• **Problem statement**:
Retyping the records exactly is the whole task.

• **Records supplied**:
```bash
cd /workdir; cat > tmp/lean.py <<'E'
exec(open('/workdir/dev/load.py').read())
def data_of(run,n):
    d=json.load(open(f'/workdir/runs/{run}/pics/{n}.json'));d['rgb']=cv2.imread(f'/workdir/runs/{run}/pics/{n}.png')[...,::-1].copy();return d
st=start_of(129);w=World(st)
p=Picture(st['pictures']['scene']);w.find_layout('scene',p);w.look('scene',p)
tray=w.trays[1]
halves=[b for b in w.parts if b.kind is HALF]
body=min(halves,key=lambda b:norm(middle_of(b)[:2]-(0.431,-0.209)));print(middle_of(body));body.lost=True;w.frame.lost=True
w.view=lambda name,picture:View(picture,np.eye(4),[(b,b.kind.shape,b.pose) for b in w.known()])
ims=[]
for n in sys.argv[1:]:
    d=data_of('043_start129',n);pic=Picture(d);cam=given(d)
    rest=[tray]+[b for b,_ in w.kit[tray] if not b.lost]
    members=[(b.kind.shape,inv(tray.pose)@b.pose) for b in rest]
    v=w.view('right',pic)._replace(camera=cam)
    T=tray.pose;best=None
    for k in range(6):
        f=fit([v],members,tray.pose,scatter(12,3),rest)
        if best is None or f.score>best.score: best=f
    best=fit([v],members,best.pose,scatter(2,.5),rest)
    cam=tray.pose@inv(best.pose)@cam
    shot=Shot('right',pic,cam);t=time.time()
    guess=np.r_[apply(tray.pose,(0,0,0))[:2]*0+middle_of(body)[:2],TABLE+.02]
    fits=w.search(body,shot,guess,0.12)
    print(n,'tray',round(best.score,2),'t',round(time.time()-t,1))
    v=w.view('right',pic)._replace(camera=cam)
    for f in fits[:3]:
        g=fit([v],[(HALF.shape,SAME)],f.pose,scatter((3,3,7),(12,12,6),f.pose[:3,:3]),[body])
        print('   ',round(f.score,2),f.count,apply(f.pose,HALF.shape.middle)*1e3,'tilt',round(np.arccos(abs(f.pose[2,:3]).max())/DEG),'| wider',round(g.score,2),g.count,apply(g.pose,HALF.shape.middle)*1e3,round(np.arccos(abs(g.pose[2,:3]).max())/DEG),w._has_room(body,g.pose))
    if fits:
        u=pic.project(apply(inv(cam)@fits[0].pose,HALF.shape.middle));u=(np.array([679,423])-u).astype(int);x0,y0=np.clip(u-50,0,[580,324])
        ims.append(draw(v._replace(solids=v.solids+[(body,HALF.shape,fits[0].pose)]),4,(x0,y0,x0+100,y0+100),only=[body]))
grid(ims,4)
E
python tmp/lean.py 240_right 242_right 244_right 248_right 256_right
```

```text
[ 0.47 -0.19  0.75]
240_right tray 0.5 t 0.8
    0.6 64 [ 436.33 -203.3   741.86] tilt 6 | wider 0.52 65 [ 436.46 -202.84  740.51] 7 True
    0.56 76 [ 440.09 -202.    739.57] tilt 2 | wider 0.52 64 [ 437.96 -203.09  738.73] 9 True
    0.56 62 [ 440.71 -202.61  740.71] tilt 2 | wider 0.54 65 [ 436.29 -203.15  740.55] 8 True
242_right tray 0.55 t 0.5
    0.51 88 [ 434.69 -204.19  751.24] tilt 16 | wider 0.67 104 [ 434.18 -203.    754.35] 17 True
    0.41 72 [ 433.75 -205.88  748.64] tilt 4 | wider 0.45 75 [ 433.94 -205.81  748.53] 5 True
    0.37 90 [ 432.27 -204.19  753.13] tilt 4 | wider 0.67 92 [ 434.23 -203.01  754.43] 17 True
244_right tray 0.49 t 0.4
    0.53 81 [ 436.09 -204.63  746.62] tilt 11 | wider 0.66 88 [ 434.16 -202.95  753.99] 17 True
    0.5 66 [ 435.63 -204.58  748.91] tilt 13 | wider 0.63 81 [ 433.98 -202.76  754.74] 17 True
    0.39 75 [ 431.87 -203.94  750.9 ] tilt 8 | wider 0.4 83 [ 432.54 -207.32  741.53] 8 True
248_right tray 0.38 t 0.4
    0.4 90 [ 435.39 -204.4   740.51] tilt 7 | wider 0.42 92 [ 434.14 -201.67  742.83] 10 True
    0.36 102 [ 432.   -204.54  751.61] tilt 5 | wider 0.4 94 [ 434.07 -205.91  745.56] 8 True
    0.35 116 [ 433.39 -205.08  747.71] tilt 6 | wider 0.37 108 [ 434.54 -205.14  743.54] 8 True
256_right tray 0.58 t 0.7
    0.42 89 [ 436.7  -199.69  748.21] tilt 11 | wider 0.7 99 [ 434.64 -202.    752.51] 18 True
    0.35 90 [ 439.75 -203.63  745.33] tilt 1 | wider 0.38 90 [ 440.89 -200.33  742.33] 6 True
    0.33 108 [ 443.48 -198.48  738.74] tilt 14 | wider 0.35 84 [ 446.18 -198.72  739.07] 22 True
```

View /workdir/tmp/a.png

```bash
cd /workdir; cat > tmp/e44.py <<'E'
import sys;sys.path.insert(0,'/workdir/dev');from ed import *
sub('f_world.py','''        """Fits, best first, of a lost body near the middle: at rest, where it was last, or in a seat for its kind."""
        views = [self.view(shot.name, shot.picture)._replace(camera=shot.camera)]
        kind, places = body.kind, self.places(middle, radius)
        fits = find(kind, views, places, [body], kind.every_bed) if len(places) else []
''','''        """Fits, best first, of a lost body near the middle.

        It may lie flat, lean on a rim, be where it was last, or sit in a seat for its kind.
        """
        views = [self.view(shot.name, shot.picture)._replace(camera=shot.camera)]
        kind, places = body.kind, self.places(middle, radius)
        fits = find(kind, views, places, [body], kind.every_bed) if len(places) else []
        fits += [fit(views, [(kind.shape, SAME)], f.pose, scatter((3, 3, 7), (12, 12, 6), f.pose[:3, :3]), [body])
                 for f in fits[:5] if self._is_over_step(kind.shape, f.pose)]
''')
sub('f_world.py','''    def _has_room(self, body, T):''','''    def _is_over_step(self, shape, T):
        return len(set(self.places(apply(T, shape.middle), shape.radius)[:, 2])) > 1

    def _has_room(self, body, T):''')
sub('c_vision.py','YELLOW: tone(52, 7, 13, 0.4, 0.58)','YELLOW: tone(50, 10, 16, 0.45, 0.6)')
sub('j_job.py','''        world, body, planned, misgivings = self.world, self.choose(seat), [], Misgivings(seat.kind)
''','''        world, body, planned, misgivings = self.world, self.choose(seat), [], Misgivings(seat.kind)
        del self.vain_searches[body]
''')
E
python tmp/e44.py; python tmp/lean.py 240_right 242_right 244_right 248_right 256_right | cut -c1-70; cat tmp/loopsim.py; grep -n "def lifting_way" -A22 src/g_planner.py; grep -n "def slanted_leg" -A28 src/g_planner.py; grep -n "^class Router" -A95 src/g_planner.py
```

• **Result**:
```bash
cd /workdir; cat > tmp/lean.py <<'E'
exec(open('/workdir/dev/load.py').read())
def data_of(run,n):
    d=json.load(open(f'/workdir/runs/{run}/pics/{n}.json'));d['rgb']=cv2.imread(f'/workdir/runs/{run}/pics/{n}.png')[...,::-1].copy();return d
st=start_of(129);w=World(st)
p=Picture(st['pictures']['scene']);w.find_layout('scene',p);w.look('scene',p)
tray=w.trays[1]
halves=[b for b in w.parts if b.kind is HALF]
body=min(halves,key=lambda b:norm(middle_of(b)[:2]-(0.431,-0.209)));print(middle_of(body));body.lost=True;w.frame.lost=True
w.view=lambda name,picture:View(picture,np.eye(4),[(b,b.kind.shape,b.pose) for b in w.known()])
ims=[]
for n in sys.argv[1:]:
    d=data_of('043_start129',n);pic=Picture(d);cam=given(d)
    rest=[tray]+[b for b,_ in w.kit[tray] if not b.lost]
    members=[(b.kind.shape,inv(tray.pose)@b.pose) for b in rest]
    v=w.view('right',pic)._replace(camera=cam)
    T=tray.pose;best=None
    for k in range(6):
        f=fit([v],members,tray.pose,scatter(12,3),rest)
        if best is None or f.score>best.score: best=f
    best=fit([v],members,best.pose,scatter(2,.5),rest)
    cam=tray.pose@inv(best.pose)@cam
    shot=Shot('right',pic,cam);t=time.time()
    guess=np.r_[apply(tray.pose,(0,0,0))[:2]*0+middle_of(body)[:2],TABLE+.02]
    fits=w.search(body,shot,guess,0.12)
    print(n,'tray',round(best.score,2),'t',round(time.time()-t,1))
    v=w.view('right',pic)._replace(camera=cam)
    for f in fits[:3]:
        g=fit([v],[(HALF.shape,SAME)],f.pose,scatter((3,3,7),(12,12,6),f.pose[:3,:3]),[body])
        print('   ',round(f.score,2),f.count,apply(f.pose,HALF.shape.middle)*1e3,'tilt',round(np.arccos(abs(f.pose[2,:3]).max())/DEG),'| wider',round(g.score,2),g.count,apply(g.pose,HALF.shape.middle)*1e3,round(np.arccos(abs(g.pose[2,:3]).max())/DEG),w._has_room(body,g.pose))
    if fits:
        u=pic.project(apply(inv(cam)@fits[0].pose,HALF.shape.middle));u=(np.array([679,423])-u).astype(int);x0,y0=np.clip(u-50,0,[580,324])
        ims.append(draw(v._replace(solids=v.solids+[(body,HALF.shape,fits[0].pose)]),4,(x0,y0,x0+100,y0+100),only=[body]))
grid(ims,4)
E
python tmp/lean.py 240_right 242_right 244_right 248_right 256_right
```

```text
[ 0.47 -0.19  0.75]
240_right tray 0.5 t 0.8
    0.6 64 [ 436.33 -203.3   741.86] tilt 6 | wider 0.52 65 [ 436.46 -202.84  740.51] 7 True
    0.56 76 [ 440.09 -202.    739.57] tilt 2 | wider 0.52 64 [ 437.96 -203.09  738.73] 9 True
    0.56 62 [ 440.71 -202.61  740.71] tilt 2 | wider 0.54 65 [ 436.29 -203.15  740.55] 8 True
242_right tray 0.55 t 0.5
    0.51 88 [ 434.69 -204.19  751.24] tilt 16 | wider 0.67 104 [ 434.18 -203.    754.35] 17 True
    0.41 72 [ 433.75 -205.88  748.64] tilt 4 | wider 0.45 75 [ 433.94 -205.81  748.53] 5 True
    0.37 90 [ 432.27 -204.19  753.13] tilt 4 | wider 0.67 92 [ 434.23 -203.01  754.43] 17 True
244_right tray 0.49 t 0.4
    0.53 81 [ 436.09 -204.63  746.62] tilt 11 | wider 0.66 88 [ 434.16 -202.95  753.99] 17 True
    0.5 66 [ 435.63 -204.58  748.91] tilt 13 | wider 0.63 81 [ 433.98 -202.76  754.74] 17 True
    0.39 75 [ 431.87 -203.94  750.9 ] tilt 8 | wider 0.4 83 [ 432.54 -207.32  741.53] 8 True
248_right tray 0.38 t 0.4
    0.4 90 [ 435.39 -204.4   740.51] tilt 7 | wider 0.42 92 [ 434.14 -201.67  742.83] 10 True
    0.36 102 [ 432.   -204.54  751.61] tilt 5 | wider 0.4 94 [ 434.07 -205.91  745.56] 8 True
    0.35 116 [ 433.39 -205.08  747.71] tilt 6 | wider 0.37 108 [ 434.54 -205.14  743.54] 8 True
256_right tray 0.58 t 0.7
    0.42 89 [ 436.7  -199.69  748.21] tilt 11 | wider 0.7 99 [ 434.64 -202.    752.51] 18 True
    0.35 90 [ 439.75 -203.63  745.33] tilt 1 | wider 0.38 90 [ 440.89 -200.33  742.33] 6 True
    0.33 108 [ 443.48 -198.48  738.74] tilt 14 | wider 0.35 84 [ 446.18 -198.72  739.07] 22 True
```

View /workdir/tmp/a.png

```bash
cd /workdir; cat > tmp/e44.py <<'E'
import sys;sys.path.insert(0,'/workdir/dev');from ed import *
sub('f_world.py','''        """Fits, best first, of a lost body near the middle: at rest, where it was last, or in a seat for its kind."""
        views = [self.view(shot.name, shot.picture)._replace(camera=shot.camera)]
        kind, places = body.kind, self.places(middle, radius)
        fits = find(kind, views, places, [body], kind.every_bed) if len(places) else []
''','''        """Fits, best first, of a lost body near the middle.

        It may lie flat, lean on a rim, be where it was last, or sit in a seat for its kind.
        """
        views = [self.view(shot.name, shot.picture)._replace(camera=shot.camera)]
        kind, places = body.kind, self.places(middle, radius)
        fits = find(kind, views, places, [body], kind.every_bed) if len(places) else []
        fits += [fit(views, [(kind.shape, SAME)], f.pose, scatter((3, 3, 7), (12, 12, 6), f.pose[:3, :3]), [body])
                 for f in fits[:5] if self._is_over_step(kind.shape, f.pose)]
''')
sub('f_world.py','''    def _has_room(self, body, T):''','''    def _is_over_step(self, shape, T):
        return len(set(self.places(apply(T, shape.middle), shape.radius)[:, 2])) > 1

    def _has_room(self, body, T):''')
sub('c_vision.py','YELLOW: tone(52, 7, 13, 0.4, 0.58)','YELLOW: tone(50, 10, 16, 0.45, 0.6)')
sub('j_job.py','''        world, body, planned, misgivings = self.world, self.choose(seat), [], Misgivings(seat.kind)
''','''        world, body, planned, misgivings = self.world, self.choose(seat), [], Misgivings(seat.kind)
        del self.vain_searches[body]
''')
E
python tmp/e44.py; python tmp/lean.py 240_right 242_right 244_right 248_right 256_right | cut -c1-70; cat tmp/loopsim.py; grep -n "def lifting_way" -A22 src/g_planner.py; grep -n "def slanted_leg" -A28 src/g_planner.py; grep -n "^class Router" -A95 src/g_planner.py
```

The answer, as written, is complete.